Politics & Society
Everyone's a millionaire where promises are concerned.
—OvidPeople make promises for all kinds of reasons, and sometimes fail at it. As important as a promise is, so is how one responds when unable to keep a commitment. Some respond with arrogance and dismissive behaviour, as if a promise is unimportant. Others with humility and grace, offering profuse apologies and sincere opportunity to make amends. The response, in either case, is telling.

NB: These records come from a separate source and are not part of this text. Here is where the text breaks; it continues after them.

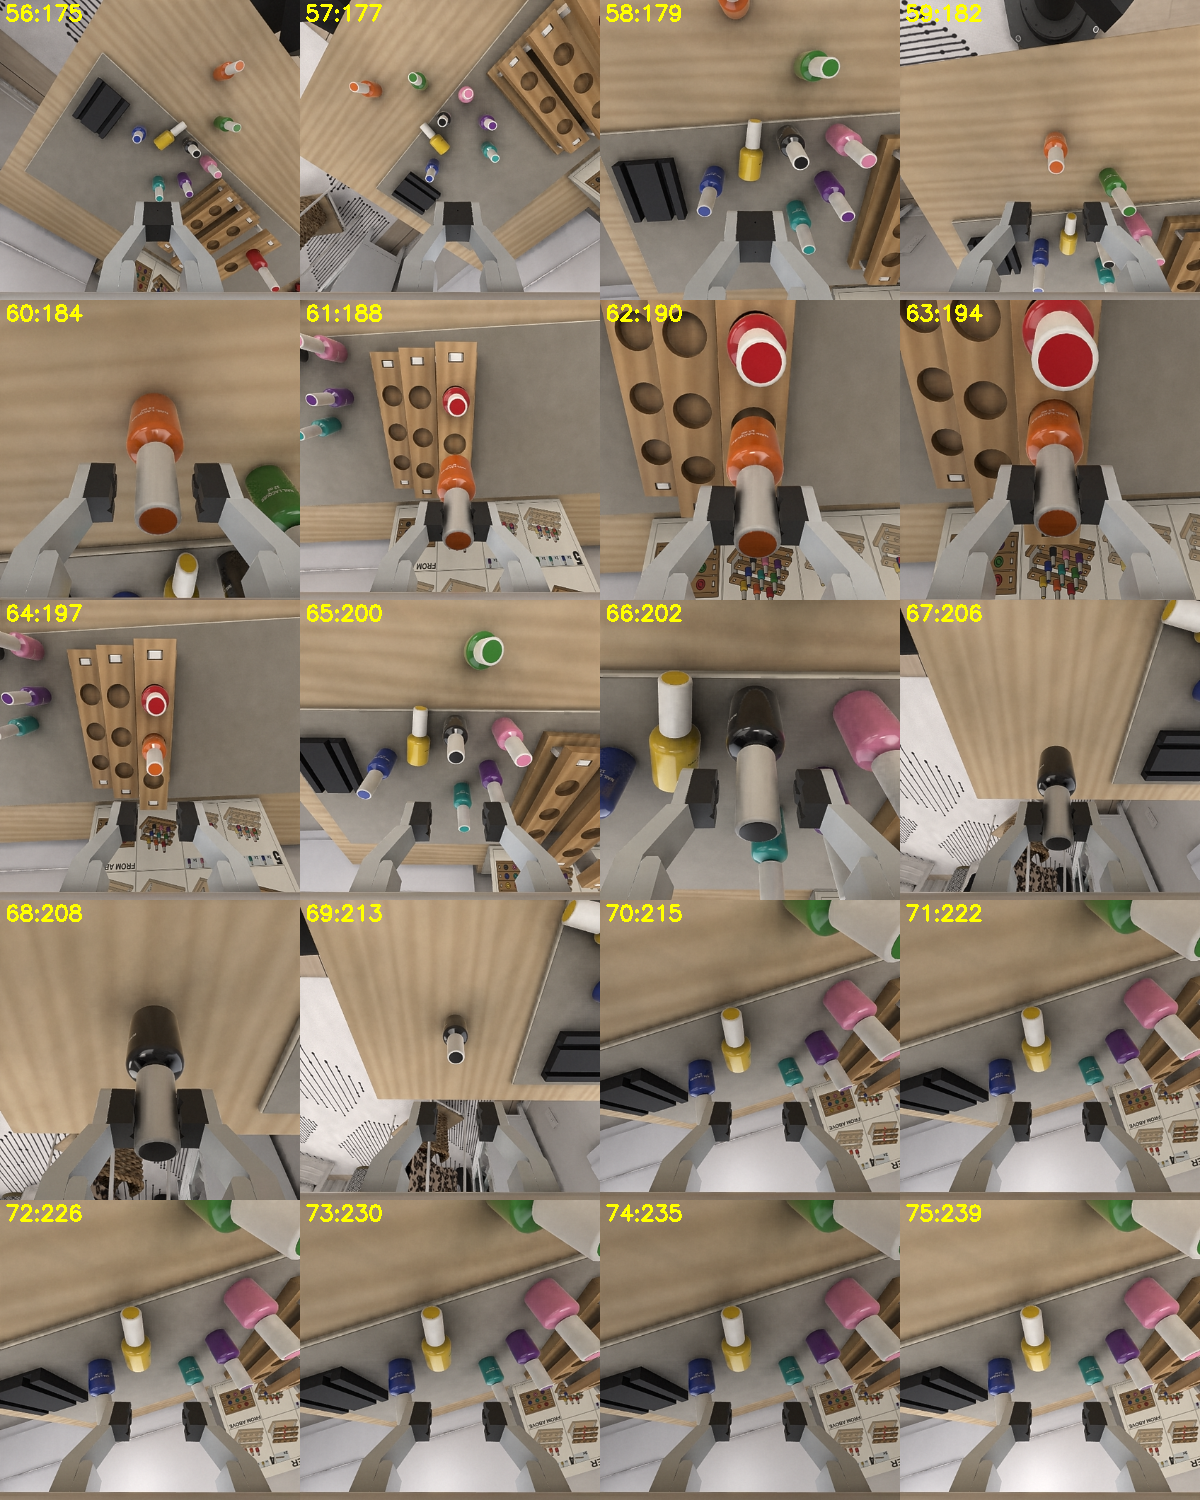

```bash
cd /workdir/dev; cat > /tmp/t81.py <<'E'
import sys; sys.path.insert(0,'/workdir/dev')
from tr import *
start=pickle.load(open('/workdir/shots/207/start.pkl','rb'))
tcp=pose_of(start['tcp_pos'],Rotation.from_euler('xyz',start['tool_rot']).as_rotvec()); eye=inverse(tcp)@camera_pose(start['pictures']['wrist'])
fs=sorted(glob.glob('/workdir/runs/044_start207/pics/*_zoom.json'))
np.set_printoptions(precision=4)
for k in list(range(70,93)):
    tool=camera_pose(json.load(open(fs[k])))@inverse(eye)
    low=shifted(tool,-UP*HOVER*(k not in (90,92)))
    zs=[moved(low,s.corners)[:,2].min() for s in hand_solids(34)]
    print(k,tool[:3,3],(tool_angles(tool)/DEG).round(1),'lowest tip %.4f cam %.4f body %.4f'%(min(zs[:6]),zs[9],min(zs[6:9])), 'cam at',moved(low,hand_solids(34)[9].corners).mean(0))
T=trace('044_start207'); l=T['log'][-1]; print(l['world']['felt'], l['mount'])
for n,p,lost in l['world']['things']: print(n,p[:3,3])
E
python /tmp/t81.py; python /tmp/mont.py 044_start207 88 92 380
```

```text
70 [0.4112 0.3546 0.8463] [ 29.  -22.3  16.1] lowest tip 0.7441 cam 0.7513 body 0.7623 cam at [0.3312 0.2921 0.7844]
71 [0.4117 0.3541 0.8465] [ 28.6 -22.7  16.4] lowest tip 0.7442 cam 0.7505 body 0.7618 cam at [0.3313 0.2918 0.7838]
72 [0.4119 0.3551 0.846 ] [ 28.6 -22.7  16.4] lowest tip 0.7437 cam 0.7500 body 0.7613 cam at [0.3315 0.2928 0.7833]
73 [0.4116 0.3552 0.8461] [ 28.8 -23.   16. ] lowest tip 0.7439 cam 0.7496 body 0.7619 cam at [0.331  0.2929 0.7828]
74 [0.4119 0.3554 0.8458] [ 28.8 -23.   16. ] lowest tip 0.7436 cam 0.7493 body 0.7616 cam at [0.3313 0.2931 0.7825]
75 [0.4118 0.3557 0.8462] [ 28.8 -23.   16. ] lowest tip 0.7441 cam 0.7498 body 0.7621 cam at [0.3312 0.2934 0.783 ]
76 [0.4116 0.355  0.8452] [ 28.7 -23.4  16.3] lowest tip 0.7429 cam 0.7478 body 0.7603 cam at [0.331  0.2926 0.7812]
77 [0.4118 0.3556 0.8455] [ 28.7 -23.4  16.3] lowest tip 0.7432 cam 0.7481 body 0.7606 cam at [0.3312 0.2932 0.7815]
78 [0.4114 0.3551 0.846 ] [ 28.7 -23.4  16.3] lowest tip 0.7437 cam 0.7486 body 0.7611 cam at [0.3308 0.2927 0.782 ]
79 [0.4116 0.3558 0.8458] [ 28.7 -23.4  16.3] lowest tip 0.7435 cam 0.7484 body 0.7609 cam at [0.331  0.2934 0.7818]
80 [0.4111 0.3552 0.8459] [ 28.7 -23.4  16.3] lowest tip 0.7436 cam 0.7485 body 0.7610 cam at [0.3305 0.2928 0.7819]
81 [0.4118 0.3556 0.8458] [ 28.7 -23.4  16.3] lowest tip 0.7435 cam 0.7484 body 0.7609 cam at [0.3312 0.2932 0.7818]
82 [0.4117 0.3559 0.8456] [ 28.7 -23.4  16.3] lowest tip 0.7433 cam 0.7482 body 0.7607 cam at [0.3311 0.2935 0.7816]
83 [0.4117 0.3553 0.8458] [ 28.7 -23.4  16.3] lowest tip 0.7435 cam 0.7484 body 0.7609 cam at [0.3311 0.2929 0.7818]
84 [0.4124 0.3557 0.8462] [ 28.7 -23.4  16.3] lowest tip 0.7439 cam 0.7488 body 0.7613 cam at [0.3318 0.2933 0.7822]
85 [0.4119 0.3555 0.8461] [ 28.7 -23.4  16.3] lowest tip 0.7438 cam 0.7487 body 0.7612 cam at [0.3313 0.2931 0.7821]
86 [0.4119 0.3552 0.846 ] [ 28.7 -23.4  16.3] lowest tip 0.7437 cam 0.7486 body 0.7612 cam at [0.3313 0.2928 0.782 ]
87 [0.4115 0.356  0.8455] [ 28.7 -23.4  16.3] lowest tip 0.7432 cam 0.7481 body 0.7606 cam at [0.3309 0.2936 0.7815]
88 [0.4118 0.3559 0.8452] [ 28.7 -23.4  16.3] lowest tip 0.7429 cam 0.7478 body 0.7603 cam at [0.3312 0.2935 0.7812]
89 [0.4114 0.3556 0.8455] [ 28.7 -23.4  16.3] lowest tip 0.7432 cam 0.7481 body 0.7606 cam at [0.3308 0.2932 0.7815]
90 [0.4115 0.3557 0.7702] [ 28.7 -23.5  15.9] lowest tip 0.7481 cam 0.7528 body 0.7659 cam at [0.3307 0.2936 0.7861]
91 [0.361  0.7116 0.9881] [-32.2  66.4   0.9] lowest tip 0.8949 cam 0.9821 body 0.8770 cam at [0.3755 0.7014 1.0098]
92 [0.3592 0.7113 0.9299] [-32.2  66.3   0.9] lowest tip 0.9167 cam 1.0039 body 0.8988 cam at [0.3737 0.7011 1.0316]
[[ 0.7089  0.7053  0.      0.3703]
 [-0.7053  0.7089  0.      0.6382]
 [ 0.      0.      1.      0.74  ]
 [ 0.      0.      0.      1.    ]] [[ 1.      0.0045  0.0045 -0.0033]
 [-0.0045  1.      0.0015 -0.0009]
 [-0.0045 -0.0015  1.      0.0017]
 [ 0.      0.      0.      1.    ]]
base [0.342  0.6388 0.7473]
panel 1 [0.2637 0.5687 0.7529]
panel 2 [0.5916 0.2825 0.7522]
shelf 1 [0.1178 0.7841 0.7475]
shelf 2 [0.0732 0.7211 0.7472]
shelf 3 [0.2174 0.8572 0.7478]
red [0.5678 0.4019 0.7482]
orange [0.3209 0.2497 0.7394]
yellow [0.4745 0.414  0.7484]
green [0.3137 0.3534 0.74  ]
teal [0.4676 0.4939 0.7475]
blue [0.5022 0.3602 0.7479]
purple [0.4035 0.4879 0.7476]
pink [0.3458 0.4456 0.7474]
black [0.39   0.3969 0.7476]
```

A number of reasons are put forward on why people fail to keep their promises, including: 1) a sincere intent to do so, but forgot about it; 2) an intent to do so, but the situation changed; 3) no intent to do so but wanted to appear otherwise in public; and 4) are career liars, adept in sophism and dissembling, and promises are not taken seriously.
Politicians often fall into the last two categories, which explains why the majority of persons express a lack of trust in politicians, continuing to rank them at the bottom [see here, here and here]. For too many politicians the consequences of lying are minimal if not non-existent. They might lose an election but pop up somewhere else in the political system, as a consultant or lobbyist or other political patronage position, such as an appointed senator in Canada's parliamentary system, a political sinceure for serving the party well.
The helping professions, such as doctors, pharmacists and nurses are top-ranked. My wife is a nurse and is highly ethical, so this will please her, earning her some small satisfaction and recognition while working in an emotionally demanding profession.
As for the level of trust accorded politicians, many persons privately say they distrust politicians, saying it matter-of-factly and dismissively and often with amusement, that used car salesman garner more trust. Yet, this speaks volumes. If we cannot trust our political leaders, then we can't trust our democratic institutions, since politicians hold the levers of power. There is a clear line drawn between faith in our democratic institutions and citizen participation in democracy. That is also dropping.
Such faith is essential to democracy's well-being, a point that one Canadian, Paul Kersaw of the University of British Columbia, makes in an article in defense of politicians:
With very little fanfare, the vast majority of elected officials work very long hours — more hours than most of us. This includes giving up a great deal of private time to attend community events and engage constituents. Most politicians are drawn to public service because they genuinely want to make our communities and our country better. Sure, we may disagree with some of their ideas about what constitutes improvement, but this doesn’t require that we disparage the person, or her or his commitment to the job.
There is no doubt we will always need auditors-general, judges, the media and others to scrutinize what politicians do, and how they spend tax dollars on our behalf, just as we must scrutinize activities in the financial sector, among doctors, police officers, teachers, etc. In any profession, the odd bad apple betrays our trust and the authority of their positions.